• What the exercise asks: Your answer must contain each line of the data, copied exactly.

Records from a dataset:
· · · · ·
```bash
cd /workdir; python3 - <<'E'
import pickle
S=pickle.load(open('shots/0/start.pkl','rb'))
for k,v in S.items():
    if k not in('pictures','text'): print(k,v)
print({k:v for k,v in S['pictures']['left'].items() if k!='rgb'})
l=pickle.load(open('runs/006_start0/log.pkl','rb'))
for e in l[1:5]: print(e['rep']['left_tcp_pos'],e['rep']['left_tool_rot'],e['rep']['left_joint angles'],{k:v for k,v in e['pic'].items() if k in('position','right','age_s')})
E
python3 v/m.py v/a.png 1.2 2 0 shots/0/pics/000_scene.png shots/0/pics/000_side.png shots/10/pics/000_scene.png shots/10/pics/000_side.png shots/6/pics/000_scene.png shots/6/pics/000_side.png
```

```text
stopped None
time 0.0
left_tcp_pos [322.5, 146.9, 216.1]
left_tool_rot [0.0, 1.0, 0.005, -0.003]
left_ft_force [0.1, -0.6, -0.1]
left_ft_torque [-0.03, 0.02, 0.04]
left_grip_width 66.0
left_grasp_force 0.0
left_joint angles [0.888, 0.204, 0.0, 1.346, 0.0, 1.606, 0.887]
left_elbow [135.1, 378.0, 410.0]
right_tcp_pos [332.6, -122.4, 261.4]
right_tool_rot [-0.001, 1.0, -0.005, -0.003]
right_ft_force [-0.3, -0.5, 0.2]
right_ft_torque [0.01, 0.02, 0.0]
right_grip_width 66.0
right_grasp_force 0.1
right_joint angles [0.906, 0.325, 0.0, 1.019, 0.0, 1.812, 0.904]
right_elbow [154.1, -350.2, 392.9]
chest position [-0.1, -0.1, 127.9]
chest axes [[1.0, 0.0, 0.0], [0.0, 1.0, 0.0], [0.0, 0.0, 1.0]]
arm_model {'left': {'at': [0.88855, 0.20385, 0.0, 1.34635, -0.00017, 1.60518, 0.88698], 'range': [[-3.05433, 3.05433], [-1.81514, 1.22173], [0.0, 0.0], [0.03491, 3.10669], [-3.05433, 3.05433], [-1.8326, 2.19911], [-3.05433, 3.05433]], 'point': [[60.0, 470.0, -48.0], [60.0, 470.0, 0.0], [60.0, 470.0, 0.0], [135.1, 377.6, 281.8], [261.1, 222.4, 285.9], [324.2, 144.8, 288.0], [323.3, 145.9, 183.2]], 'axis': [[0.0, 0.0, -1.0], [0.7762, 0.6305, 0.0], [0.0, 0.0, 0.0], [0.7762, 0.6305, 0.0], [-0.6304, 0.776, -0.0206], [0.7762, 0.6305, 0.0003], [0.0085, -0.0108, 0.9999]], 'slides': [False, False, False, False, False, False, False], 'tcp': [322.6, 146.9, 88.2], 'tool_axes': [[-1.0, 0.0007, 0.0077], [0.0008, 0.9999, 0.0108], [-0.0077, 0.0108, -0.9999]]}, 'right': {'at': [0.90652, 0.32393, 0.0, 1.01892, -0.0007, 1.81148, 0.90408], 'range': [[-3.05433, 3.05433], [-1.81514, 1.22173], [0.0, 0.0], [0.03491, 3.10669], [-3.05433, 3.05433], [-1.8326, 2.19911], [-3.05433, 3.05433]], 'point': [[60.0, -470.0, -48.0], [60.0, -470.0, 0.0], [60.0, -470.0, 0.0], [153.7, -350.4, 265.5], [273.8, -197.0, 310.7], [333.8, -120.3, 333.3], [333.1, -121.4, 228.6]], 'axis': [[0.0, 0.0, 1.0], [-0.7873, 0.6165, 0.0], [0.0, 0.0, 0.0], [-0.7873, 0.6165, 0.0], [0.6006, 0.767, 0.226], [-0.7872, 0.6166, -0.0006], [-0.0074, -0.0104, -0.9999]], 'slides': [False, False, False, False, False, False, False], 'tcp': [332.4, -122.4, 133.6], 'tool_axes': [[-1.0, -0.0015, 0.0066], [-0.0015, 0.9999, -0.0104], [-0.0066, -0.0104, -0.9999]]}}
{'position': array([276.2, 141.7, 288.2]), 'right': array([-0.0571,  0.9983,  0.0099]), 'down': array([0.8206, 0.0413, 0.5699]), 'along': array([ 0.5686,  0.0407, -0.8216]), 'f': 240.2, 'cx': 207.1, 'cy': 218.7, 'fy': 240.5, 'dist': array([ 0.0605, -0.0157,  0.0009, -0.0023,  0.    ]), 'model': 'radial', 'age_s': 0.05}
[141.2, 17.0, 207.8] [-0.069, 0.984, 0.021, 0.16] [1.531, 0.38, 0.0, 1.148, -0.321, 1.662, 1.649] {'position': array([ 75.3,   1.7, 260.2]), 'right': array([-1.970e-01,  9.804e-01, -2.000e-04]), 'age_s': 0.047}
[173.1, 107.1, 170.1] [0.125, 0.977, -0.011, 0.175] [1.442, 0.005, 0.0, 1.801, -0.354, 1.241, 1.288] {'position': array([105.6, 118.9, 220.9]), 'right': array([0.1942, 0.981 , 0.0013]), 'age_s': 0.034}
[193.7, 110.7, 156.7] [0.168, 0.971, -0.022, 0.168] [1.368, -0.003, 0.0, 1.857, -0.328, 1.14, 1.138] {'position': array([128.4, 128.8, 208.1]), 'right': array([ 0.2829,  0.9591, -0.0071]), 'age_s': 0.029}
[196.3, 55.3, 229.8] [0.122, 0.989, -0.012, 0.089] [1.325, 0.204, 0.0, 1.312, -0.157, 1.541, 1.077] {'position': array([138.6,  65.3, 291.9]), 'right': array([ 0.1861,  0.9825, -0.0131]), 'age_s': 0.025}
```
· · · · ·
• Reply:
```bash
cd /workdir; python3 - <<'E'
import pickle
S=pickle.load(open('shots/0/start.pkl','rb'))
for k,v in S.items():
    if k not in('pictures','text'): print(k,v)
print({k:v for k,v in S['pictures']['left'].items() if k!='rgb'})
l=pickle.load(open('runs/006_start0/log.pkl','rb'))
for e in l[1:5]: print(e['rep']['left_tcp_pos'],e['rep']['left_tool_rot'],e['rep']['left_joint angles'],{k:v for k,v in e['pic'].items() if k in('position','right','age_s')})
E
python3 v/m.py v/a.png 1.2 2 0 shots/0/pics/000_scene.png shots/0/pics/000_side.png shots/10/pics/000_scene.png shots/10/pics/000_side.png shots/6/pics/000_scene.png shots/6/pics/000_side.png
```

```text
stopped None
time 0.0
left_tcp_pos [322.5, 146.9, 216.1]
left_tool_rot [0.0, 1.0, 0.005, -0.003]
left_ft_force [0.1, -0.6, -0.1]
left_ft_torque [-0.03, 0.02, 0.04]
left_grip_width 66.0
left_grasp_force 0.0
left_joint angles [0.888, 0.204, 0.0, 1.346, 0.0, 1.606, 0.887]
left_elbow [135.1, 378.0, 410.0]
right_tcp_pos [332.6, -122.4, 261.4]
right_tool_rot [-0.001, 1.0, -0.005, -0.003]
right_ft_force [-0.3, -0.5, 0.2]
right_ft_torque [0.01, 0.02, 0.0]
right_grip_width 66.0
right_grasp_force 0.1
right_joint angles [0.906, 0.325, 0.0, 1.019, 0.0, 1.812, 0.904]
right_elbow [154.1, -350.2, 392.9]
chest position [-0.1, -0.1, 127.9]
chest axes [[1.0, 0.0, 0.0], [0.0, 1.0, 0.0], [0.0, 0.0, 1.0]]
arm_model {'left': {'at': [0.88855, 0.20385, 0.0, 1.34635, -0.00017, 1.60518, 0.88698], 'range': [[-3.05433, 3.05433], [-1.81514, 1.22173], [0.0, 0.0], [0.03491, 3.10669], [-3.05433, 3.05433], [-1.8326, 2.19911], [-3.05433, 3.05433]], 'point': [[60.0, 470.0, -48.0], [60.0, 470.0, 0.0], [60.0, 470.0, 0.0], [135.1, 377.6, 281.8], [261.1, 222.4, 285.9], [324.2, 144.8, 288.0], [323.3, 145.9, 183.2]], 'axis': [[0.0, 0.0, -1.0], [0.7762, 0.6305, 0.0], [0.0, 0.0, 0.0], [0.7762, 0.6305, 0.0], [-0.6304, 0.776, -0.0206], [0.7762, 0.6305, 0.0003], [0.0085, -0.0108, 0.9999]], 'slides': [False, False, False, False, False, False, False], 'tcp': [322.6, 146.9, 88.2], 'tool_axes': [[-1.0, 0.0007, 0.0077], [0.0008, 0.9999, 0.0108], [-0.0077, 0.0108, -0.9999]]}, 'right': {'at': [0.90652, 0.32393, 0.0, 1.01892, -0.0007, 1.81148, 0.90408], 'range': [[-3.05433, 3.05433], [-1.81514, 1.22173], [0.0, 0.0], [0.03491, 3.10669], [-3.05433, 3.05433], [-1.8326, 2.19911], [-3.05433, 3.05433]], 'point': [[60.0, -470.0, -48.0], [60.0, -470.0, 0.0], [60.0, -470.0, 0.0], [153.7, -350.4, 265.5], [273.8, -197.0, 310.7], [333.8, -120.3, 333.3], [333.1, -121.4, 228.6]], 'axis': [[0.0, 0.0, 1.0], [-0.7873, 0.6165, 0.0], [0.0, 0.0, 0.0], [-0.7873, 0.6165, 0.0], [0.6006, 0.767, 0.226], [-0.7872, 0.6166, -0.0006], [-0.0074, -0.0104, -0.9999]], 'slides': [False, False, False, False, False, False, False], 'tcp': [332.4, -122.4, 133.6], 'tool_axes': [[-1.0, -0.0015, 0.0066], [-0.0015, 0.9999, -0.0104], [-0.0066, -0.0104, -0.9999]]}}
{'position': array([276.2, 141.7, 288.2]), 'right': array([-0.0571,  0.9983,  0.0099]), 'down': array([0.8206, 0.0413, 0.5699]), 'along': array([ 0.5686,  0.0407, -0.8216]), 'f': 240.2, 'cx': 207.1, 'cy': 218.7, 'fy': 240.5, 'dist': array([ 0.0605, -0.0157,  0.0009, -0.0023,  0.    ]), 'model': 'radial', 'age_s': 0.05}
[141.2, 17.0, 207.8] [-0.069, 0.984, 0.021, 0.16] [1.531, 0.38, 0.0, 1.148, -0.321, 1.662, 1.649] {'position': array([ 75.3,   1.7, 260.2]), 'right': array([-1.970e-01,  9.804e-01, -2.000e-04]), 'age_s': 0.047}
[173.1, 107.1, 170.1] [0.125, 0.977, -0.011, 0.175] [1.442, 0.005, 0.0, 1.801, -0.354, 1.241, 1.288] {'position': array([105.6, 118.9, 220.9]), 'right': array([0.1942, 0.981 , 0.0013]), 'age_s': 0.034}
[193.7, 110.7, 156.7] [0.168, 0.971, -0.022, 0.168] [1.368, -0.003, 0.0, 1.857, -0.328, 1.14, 1.138] {'position': array([128.4, 128.8, 208.1]), 'right': array([ 0.2829,  0.9591, -0.0071]), 'age_s': 0.029}
[196.3, 55.3, 229.8] [0.122, 0.989, -0.012, 0.089] [1.325, 0.204, 0.0, 1.312, -0.157, 1.541, 1.077] {'position': array([138.6,  65.3, 291.9]), 'right': array([ 0.1861,  0.9825, -0.0131]), 'age_s': 0.025}
```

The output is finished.